From the traditional consumer value lens, audiences are winning: Streaming subscriptions usually cost less than traditional cable bundles, while providing access to a broad range of titles as libraries consolidate. But the market looks very different from the vantage point of smaller competitors: independent producers and distributors such as A24, Neon and Kino Lorber.
Small producers have always had to fight against the big studios to get their films seen. But they also relied on a robust independent theater market to help them break out. “Moonlight,” “Tangerine” and “Parasite,” for example, built their audiences first through word of mouth before becoming must-see theatrical hits and eventual award winners.

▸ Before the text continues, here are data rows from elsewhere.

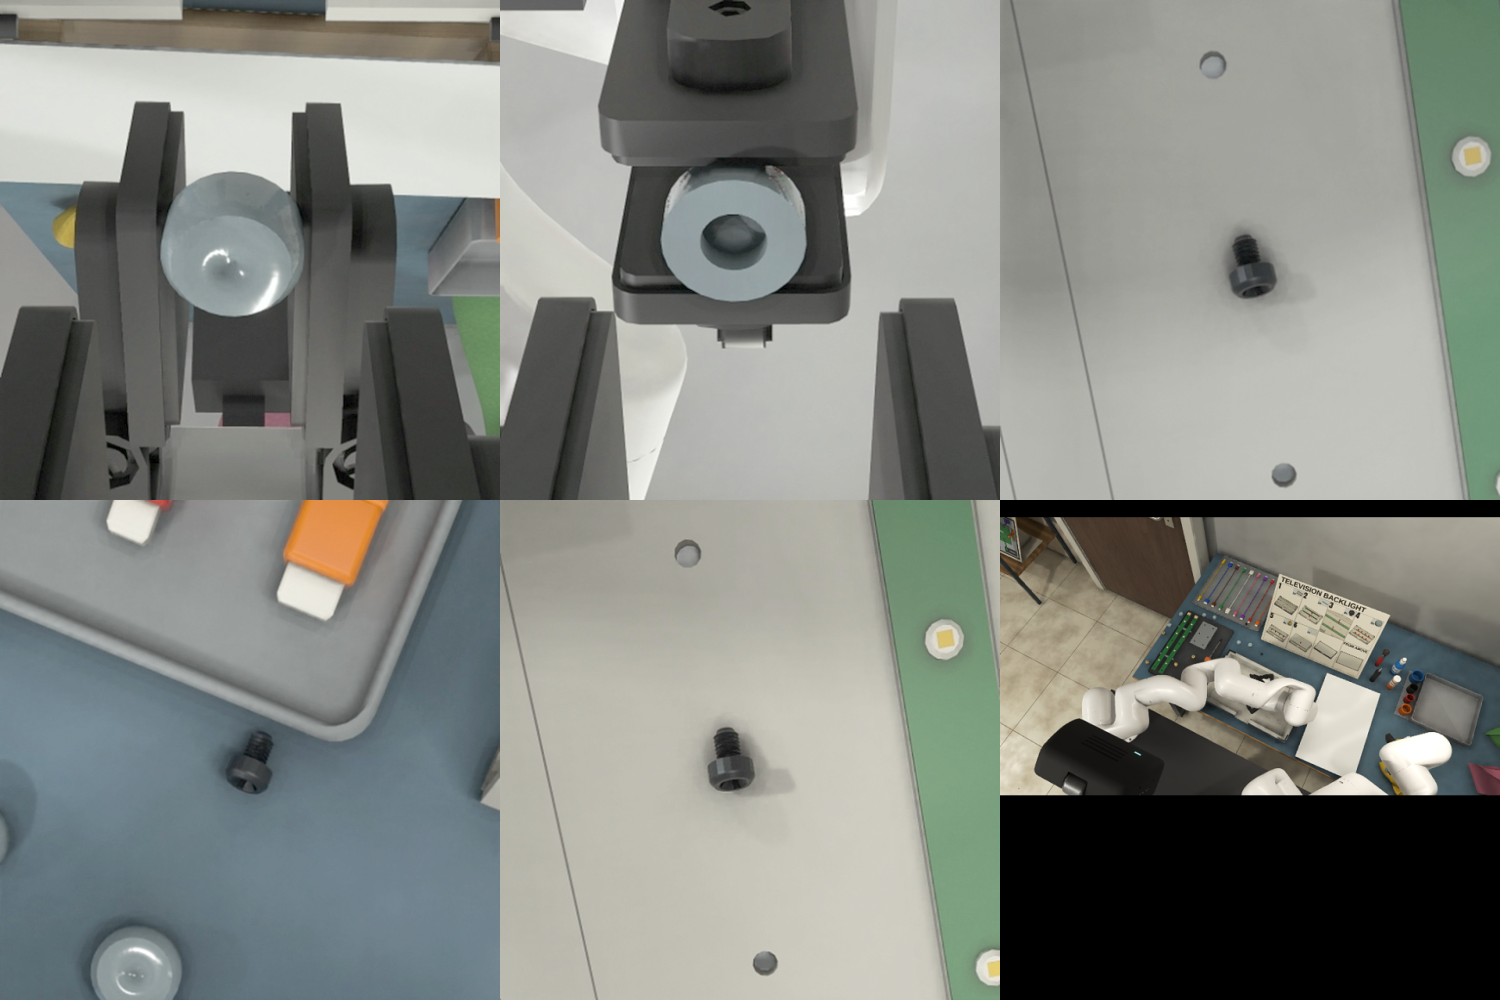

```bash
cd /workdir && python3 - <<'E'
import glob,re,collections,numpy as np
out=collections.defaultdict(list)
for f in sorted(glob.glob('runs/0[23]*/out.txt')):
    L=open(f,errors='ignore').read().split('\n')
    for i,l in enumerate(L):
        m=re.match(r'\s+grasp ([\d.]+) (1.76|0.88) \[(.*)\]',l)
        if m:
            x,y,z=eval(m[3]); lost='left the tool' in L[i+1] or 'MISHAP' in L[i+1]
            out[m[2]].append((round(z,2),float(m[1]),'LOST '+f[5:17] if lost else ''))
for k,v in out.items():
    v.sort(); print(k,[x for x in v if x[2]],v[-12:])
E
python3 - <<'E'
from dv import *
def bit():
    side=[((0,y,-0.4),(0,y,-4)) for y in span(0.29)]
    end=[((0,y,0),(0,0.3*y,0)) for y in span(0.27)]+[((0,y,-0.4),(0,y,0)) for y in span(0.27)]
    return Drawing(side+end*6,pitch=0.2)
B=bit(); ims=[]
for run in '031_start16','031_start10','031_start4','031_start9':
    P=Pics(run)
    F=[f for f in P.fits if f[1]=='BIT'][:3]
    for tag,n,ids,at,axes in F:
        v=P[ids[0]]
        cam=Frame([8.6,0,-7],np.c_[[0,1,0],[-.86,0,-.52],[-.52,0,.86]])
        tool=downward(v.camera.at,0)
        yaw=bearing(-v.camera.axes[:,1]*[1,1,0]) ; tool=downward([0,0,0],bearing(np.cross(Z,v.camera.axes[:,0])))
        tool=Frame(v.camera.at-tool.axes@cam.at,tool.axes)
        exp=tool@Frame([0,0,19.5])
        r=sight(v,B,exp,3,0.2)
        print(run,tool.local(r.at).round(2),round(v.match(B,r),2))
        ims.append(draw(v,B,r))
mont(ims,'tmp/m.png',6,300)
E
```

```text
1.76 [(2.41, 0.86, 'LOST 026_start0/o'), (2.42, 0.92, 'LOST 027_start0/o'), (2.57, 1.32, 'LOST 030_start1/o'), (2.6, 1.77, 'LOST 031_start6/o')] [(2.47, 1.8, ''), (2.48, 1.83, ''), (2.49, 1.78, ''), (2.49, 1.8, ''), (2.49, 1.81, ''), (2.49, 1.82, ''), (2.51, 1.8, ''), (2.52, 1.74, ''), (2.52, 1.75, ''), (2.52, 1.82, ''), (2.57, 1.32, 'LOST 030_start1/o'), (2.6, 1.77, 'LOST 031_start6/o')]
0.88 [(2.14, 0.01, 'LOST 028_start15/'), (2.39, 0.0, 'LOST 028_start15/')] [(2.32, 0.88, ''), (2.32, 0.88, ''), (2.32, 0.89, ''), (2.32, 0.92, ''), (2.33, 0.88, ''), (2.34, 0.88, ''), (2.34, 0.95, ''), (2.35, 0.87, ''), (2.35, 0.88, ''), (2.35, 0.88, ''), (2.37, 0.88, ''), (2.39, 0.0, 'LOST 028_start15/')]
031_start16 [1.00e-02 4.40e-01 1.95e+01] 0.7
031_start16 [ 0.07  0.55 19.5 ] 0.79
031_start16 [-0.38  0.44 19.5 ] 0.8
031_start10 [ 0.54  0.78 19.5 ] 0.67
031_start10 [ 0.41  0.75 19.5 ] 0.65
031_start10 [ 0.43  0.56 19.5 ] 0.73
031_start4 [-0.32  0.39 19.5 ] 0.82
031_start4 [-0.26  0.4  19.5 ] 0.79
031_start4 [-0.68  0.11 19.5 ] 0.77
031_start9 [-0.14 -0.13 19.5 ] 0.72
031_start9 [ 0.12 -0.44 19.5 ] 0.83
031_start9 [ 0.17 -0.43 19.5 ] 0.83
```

This arrangement was sustained by both producers and exhibitors wanting these films to financially succeed. Even when studio subsidiaries like Sony Pictures Classics distribute art-house films, they have to compete on the same playing field.
Under streaming, however, the switch to a subscription service upends that dynamic. Once a film is on the site, Netflix does not necessarily make an effort to make sure audiences hit play, and often it “buries” licensed films to prioritize its exclusive content.
While co-founder Ted Sarandos claims that a Netflix hit makes “a billion dollars of box office in terms of cultural impact,” when was the last time someone mentioned, say, “6 Underground” or “Thunder Force”? Or go to Amazon Prime Video’s home page and see how hard it can be to find Barry Jenkins’ highly acclaimed series “The Underground Railroad.” The new goal seems to hope for “Game of Thrones”-like hits, with the rest of the content as simply arbitrary filler.